Pur prediligendo l’uso in chiave verista di una macchina da presa mobile e nervosa, tutta proiettata verso i dettagli, quasi addossata ai personaggi, il film non rinuncia a un registro fotografico quasi pittorico, fatto di contrasti di luce nettissimi (i toni lividi degli esterni desolati, raggelati, con predilezione dei blu; quelli caldissimi degli interni, accoglienti, rassicuranti, virati sul giallo e sul rosso), procede con scioltezza sull’ottimo script che è tutto volto a rendere l’essenza della questione, trascurando gli inutili orpelli (nulla si dice sull’origine dell’improvvisa ricchezza di Heathcliff); non ricorre ad alcuna musica extradiegetica, intercettando, la colonna sonora, una felicissima varietà di rumori naturali, scelta che supporta ed esalta il registro verista tanto da far suonare incoerente il tema metafisico del romanzo (che si richiama al suo incipit che vede Heathcliff adulto: il narratore è un suo inquilino e la trama è un susseguirsi di flashback) che è infatti bandito [1]. Ma è tutta la seconda parte del libro, quella che dà conto della rovinosa influenza dell’orfano (non carnefice, non malvagio, ma, come detto, vittima della disastrosa avversione alle forze naturali che ha segnato la sua esistenza), anche sulla seconda generazione (i figli di Heathcliff, Cathy, Hindley che intrecciano i loro rapporti in una chiave puntualmente tragica, perpetuandosi quel conflitto tra natura e morale di cui sopra), che la Arnold elimina con coraggio, concentrando l’attenzione solo su quel legame forte e tempestoso, dipanando la struttura concentrica della novella, ma senza forzare mai il narrato in una chiave metaforica o di lettura forzatamente attualizzante, confidando nell'intrinseca forza universale dei temi e dei personaggi.
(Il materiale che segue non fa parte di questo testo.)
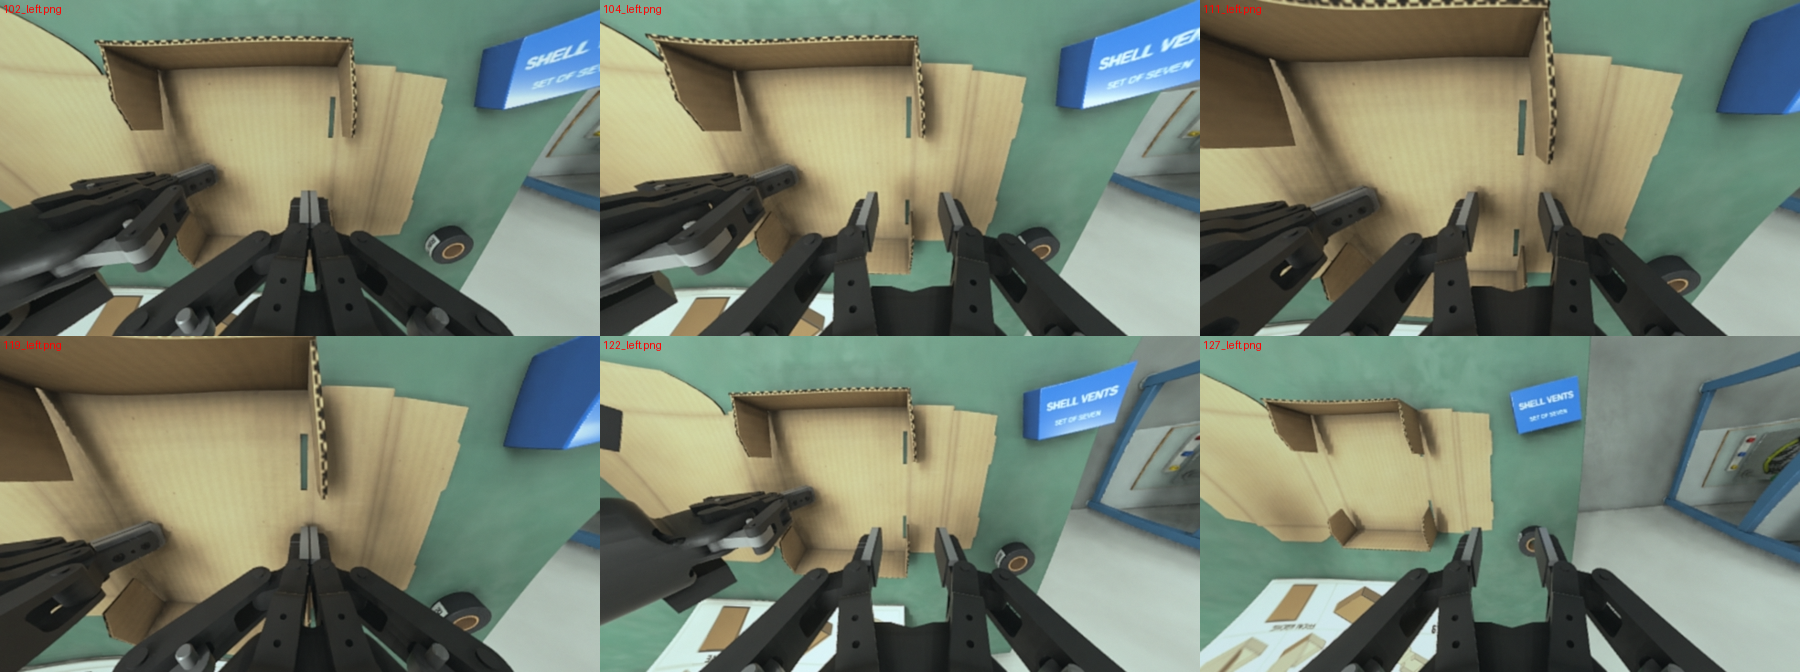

Un adattamento portentoso, temerario, senza abbellimenti, sottotesti, furbizie, occhi strizzati e girato con lo stile consueto della regista, senza riguardo particolare per l'epoca (ogni epoca è stata contemporanea, del resto). Un risultato puro, duro, bellissimo.
 

[1] Il fantasma della giovane bussa alla finestra di Heathcliff chiedendo di entrare - la parte, insomma, che ispirò il celeberrimo brano di Kate/Cathy  Bush (Heathcliff, it's me, I'm Cathy, I've come home I'm so cold, let me in in-a-your-window ) -.